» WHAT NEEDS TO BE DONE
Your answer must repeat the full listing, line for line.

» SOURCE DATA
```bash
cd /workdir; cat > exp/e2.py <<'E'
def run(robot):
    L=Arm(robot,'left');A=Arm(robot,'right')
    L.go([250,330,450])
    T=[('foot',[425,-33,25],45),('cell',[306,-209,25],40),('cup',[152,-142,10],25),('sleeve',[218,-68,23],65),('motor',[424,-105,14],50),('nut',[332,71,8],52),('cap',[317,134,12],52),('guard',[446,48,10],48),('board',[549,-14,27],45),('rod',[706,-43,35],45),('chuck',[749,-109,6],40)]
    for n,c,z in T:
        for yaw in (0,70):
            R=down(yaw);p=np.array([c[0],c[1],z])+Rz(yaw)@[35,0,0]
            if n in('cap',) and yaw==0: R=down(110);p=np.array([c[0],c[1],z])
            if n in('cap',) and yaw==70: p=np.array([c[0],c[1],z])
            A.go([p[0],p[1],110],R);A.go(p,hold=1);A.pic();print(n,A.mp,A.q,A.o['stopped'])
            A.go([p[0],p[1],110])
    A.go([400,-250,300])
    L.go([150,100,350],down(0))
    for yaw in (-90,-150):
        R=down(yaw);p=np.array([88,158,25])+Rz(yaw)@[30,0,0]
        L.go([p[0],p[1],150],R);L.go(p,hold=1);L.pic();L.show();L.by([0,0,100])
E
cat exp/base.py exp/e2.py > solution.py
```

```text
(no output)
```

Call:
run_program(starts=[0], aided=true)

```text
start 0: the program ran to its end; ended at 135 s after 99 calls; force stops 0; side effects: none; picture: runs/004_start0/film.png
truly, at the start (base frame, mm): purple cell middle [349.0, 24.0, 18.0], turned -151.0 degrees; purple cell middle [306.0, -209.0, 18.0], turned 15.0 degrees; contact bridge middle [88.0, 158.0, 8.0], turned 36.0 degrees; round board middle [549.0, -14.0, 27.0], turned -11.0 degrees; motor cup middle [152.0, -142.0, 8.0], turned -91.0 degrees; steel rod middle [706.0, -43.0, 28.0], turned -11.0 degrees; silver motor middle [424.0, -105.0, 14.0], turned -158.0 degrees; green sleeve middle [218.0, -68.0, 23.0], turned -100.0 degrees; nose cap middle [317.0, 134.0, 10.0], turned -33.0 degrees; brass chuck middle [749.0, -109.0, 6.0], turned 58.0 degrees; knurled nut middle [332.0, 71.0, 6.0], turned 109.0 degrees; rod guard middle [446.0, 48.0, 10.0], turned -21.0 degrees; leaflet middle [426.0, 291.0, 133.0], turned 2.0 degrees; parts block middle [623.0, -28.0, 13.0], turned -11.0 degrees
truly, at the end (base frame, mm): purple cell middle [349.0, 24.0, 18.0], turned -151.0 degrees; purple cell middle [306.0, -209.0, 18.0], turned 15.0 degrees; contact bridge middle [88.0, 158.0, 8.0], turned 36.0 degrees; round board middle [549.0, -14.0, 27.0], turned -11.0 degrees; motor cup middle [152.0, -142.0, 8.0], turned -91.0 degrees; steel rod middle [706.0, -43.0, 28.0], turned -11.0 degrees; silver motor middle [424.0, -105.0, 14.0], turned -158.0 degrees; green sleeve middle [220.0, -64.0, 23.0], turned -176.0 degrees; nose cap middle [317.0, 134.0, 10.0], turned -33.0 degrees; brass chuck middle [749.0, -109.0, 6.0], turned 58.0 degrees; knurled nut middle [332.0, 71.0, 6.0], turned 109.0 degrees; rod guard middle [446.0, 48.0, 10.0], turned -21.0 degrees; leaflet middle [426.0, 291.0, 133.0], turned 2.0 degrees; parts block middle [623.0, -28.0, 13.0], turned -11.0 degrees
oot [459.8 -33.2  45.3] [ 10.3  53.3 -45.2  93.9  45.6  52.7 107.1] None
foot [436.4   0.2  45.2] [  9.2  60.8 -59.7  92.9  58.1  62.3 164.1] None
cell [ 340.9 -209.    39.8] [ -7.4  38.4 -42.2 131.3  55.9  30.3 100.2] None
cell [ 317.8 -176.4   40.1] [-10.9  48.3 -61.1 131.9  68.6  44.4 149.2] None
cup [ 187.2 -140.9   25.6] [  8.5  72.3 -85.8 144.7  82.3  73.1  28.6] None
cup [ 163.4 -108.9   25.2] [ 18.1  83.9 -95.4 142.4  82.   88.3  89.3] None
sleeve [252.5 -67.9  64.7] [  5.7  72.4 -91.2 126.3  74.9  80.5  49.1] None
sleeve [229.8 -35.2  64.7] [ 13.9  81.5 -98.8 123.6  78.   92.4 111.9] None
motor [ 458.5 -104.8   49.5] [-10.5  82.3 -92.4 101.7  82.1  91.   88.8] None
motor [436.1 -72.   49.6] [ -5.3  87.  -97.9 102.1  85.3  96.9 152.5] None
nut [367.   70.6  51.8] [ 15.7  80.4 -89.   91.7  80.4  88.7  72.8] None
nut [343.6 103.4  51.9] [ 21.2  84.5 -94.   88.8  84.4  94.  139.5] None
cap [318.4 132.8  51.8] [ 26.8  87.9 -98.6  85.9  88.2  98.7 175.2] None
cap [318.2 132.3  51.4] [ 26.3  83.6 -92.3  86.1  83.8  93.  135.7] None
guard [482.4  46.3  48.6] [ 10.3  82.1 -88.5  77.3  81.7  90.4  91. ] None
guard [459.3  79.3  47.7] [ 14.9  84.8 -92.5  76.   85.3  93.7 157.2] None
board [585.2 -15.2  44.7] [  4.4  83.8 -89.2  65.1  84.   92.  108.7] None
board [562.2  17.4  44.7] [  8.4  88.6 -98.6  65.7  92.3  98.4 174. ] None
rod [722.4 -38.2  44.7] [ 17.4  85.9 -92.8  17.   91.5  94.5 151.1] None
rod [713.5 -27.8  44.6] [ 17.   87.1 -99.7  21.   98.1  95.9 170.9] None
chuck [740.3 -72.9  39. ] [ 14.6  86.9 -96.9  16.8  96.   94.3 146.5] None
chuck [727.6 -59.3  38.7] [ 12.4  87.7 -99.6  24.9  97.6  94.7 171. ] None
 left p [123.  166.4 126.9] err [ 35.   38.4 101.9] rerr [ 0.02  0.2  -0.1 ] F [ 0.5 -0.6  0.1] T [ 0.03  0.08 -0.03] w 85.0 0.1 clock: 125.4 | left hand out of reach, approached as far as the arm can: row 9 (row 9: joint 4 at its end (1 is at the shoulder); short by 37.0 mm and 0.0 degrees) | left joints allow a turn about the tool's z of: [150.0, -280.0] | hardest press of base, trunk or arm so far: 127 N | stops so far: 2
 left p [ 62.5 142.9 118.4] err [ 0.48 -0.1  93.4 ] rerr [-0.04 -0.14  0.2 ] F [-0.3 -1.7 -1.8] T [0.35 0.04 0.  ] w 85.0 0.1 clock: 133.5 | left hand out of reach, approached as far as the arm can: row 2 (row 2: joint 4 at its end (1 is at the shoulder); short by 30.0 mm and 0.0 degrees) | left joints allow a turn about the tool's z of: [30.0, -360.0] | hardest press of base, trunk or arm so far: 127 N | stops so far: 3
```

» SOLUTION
```bash
cd /workdir; cat > exp/e2.py <<'E'
def run(robot):
    L=Arm(robot,'left');A=Arm(robot,'right')
    L.go([250,330,450])
    T=[('foot',[425,-33,25],45),('cell',[306,-209,25],40),('cup',[152,-142,10],25),('sleeve',[218,-68,23],65),('motor',[424,-105,14],50),('nut',[332,71,8],52),('cap',[317,134,12],52),('guard',[446,48,10],48),('board',[549,-14,27],45),('rod',[706,-43,35],45),('chuck',[749,-109,6],40)]
    for n,c,z in T:
        for yaw in (0,70):
            R=down(yaw);p=np.array([c[0],c[1],z])+Rz(yaw)@[35,0,0]
            if n in('cap',) and yaw==0: R=down(110);p=np.array([c[0],c[1],z])
            if n in('cap',) and yaw==70: p=np.array([c[0],c[1],z])
            A.go([p[0],p[1],110],R);A.go(p,hold=1);A.pic();print(n,A.mp,A.q,A.o['stopped'])
            A.go([p[0],p[1],110])
    A.go([400,-250,300])
    L.go([150,100,350],down(0))
    for yaw in (-90,-150):
        R=down(yaw);p=np.array([88,158,25])+Rz(yaw)@[30,0,0]
        L.go([p[0],p[1],150],R);L.go(p,hold=1);L.pic();L.show();L.by([0,0,100])
E
cat exp/base.py exp/e2.py > solution.py
```

```text
(no output)
```

Call:
run_program(starts=[0], aided=true)

```text
start 0: the program ran to its end; ended at 135 s after 99 calls; force stops 0; side effects: none; picture: runs/004_start0/film.png
truly, at the start (base frame, mm): purple cell middle [349.0, 24.0, 18.0], turned -151.0 degrees; purple cell middle [306.0, -209.0, 18.0], turned 15.0 degrees; contact bridge middle [88.0, 158.0, 8.0], turned 36.0 degrees; round board middle [549.0, -14.0, 27.0], turned -11.0 degrees; motor cup middle [152.0, -142.0, 8.0], turned -91.0 degrees; steel rod middle [706.0, -43.0, 28.0], turned -11.0 degrees; silver motor middle [424.0, -105.0, 14.0], turned -158.0 degrees; green sleeve middle [218.0, -68.0, 23.0], turned -100.0 degrees; nose cap middle [317.0, 134.0, 10.0], turned -33.0 degrees; brass chuck middle [749.0, -109.0, 6.0], turned 58.0 degrees; knurled nut middle [332.0, 71.0, 6.0], turned 109.0 degrees; rod guard middle [446.0, 48.0, 10.0], turned -21.0 degrees; leaflet middle [426.0, 291.0, 133.0], turned 2.0 degrees; parts block middle [623.0, -28.0, 13.0], turned -11.0 degrees
truly, at the end (base frame, mm): purple cell middle [349.0, 24.0, 18.0], turned -151.0 degrees; purple cell middle [306.0, -209.0, 18.0], turned 15.0 degrees; contact bridge middle [88.0, 158.0, 8.0], turned 36.0 degrees; round board middle [549.0, -14.0, 27.0], turned -11.0 degrees; motor cup middle [152.0, -142.0, 8.0], turned -91.0 degrees; steel rod middle [706.0, -43.0, 28.0], turned -11.0 degrees; silver motor middle [424.0, -105.0, 14.0], turned -158.0 degrees; green sleeve middle [220.0, -64.0, 23.0], turned -176.0 degrees; nose cap middle [317.0, 134.0, 10.0], turned -33.0 degrees; brass chuck middle [749.0, -109.0, 6.0], turned 58.0 degrees; knurled nut middle [332.0, 71.0, 6.0], turned 109.0 degrees; rod guard middle [446.0, 48.0, 10.0], turned -21.0 degrees; leaflet middle [426.0, 291.0, 133.0], turned 2.0 degrees; parts block middle [623.0, -28.0, 13.0], turned -11.0 degrees
oot [459.8 -33.2  45.3] [ 10.3  53.3 -45.2  93.9  45.6  52.7 107.1] None
foot [436.4   0.2  45.2] [  9.2  60.8 -59.7  92.9  58.1  62.3 164.1] None
cell [ 340.9 -209.    39.8] [ -7.4  38.4 -42.2 131.3  55.9  30.3 100.2] None
cell [ 317.8 -176.4   40.1] [-10.9  48.3 -61.1 131.9  68.6  44.4 149.2] None
cup [ 187.2 -140.9   25.6] [  8.5  72.3 -85.8 144.7  82.3  73.1  28.6] None
cup [ 163.4 -108.9   25.2] [ 18.1  83.9 -95.4 142.4  82.   88.3  89.3] None
sleeve [252.5 -67.9  64.7] [  5.7  72.4 -91.2 126.3  74.9  80.5  49.1] None
sleeve [229.8 -35.2  64.7] [ 13.9  81.5 -98.8 123.6  78.   92.4 111.9] None
motor [ 458.5 -104.8   49.5] [-10.5  82.3 -92.4 101.7  82.1  91.   88.8] None
motor [436.1 -72.   49.6] [ -5.3  87.  -97.9 102.1  85.3  96.9 152.5] None
nut [367.   70.6  51.8] [ 15.7  80.4 -89.   91.7  80.4  88.7  72.8] None
nut [343.6 103.4  51.9] [ 21.2  84.5 -94.   88.8  84.4  94.  139.5] None
cap [318.4 132.8  51.8] [ 26.8  87.9 -98.6  85.9  88.2  98.7 175.2] None
cap [318.2 132.3  51.4] [ 26.3  83.6 -92.3  86.1  83.8  93.  135.7] None
guard [482.4  46.3  48.6] [ 10.3  82.1 -88.5  77.3  81.7  90.4  91. ] None
guard [459.3  79.3  47.7] [ 14.9  84.8 -92.5  76.   85.3  93.7 157.2] None
board [585.2 -15.2  44.7] [  4.4  83.8 -89.2  65.1  84.   92.  108.7] None
board [562.2  17.4  44.7] [  8.4  88.6 -98.6  65.7  92.3  98.4 174. ] None
rod [722.4 -38.2  44.7] [ 17.4  85.9 -92.8  17.   91.5  94.5 151.1] None
rod [713.5 -27.8  44.6] [ 17.   87.1 -99.7  21.   98.1  95.9 170.9] None
chuck [740.3 -72.9  39. ] [ 14.6  86.9 -96.9  16.8  96.   94.3 146.5] None
chuck [727.6 -59.3  38.7] [ 12.4  87.7 -99.6  24.9  97.6  94.7 171. ] None
 left p [123.  166.4 126.9] err [ 35.   38.4 101.9] rerr [ 0.02  0.2  -0.1 ] F [ 0.5 -0.6  0.1] T [ 0.03  0.08 -0.03] w 85.0 0.1 clock: 125.4 | left hand out of reach, approached as far as the arm can: row 9 (row 9: joint 4 at its end (1 is at the shoulder); short by 37.0 mm and 0.0 degrees) | left joints allow a turn about the tool's z of: [150.0, -280.0] | hardest press of base, trunk or arm so far: 127 N | stops so far: 2
 left p [ 62.5 142.9 118.4] err [ 0.48 -0.1  93.4 ] rerr [-0.04 -0.14  0.2 ] F [-0.3 -1.7 -1.8] T [0.35 0.04 0.  ] w 85.0 0.1 clock: 133.5 | left hand out of reach, approached as far as the arm can: row 2 (row 2: joint 4 at its end (1 is at the shoulder); short by 30.0 mm and 0.0 degrees) | left joints allow a turn about the tool's z of: [30.0, -360.0] | hardest press of base, trunk or arm so far: 127 N | stops so far: 3
```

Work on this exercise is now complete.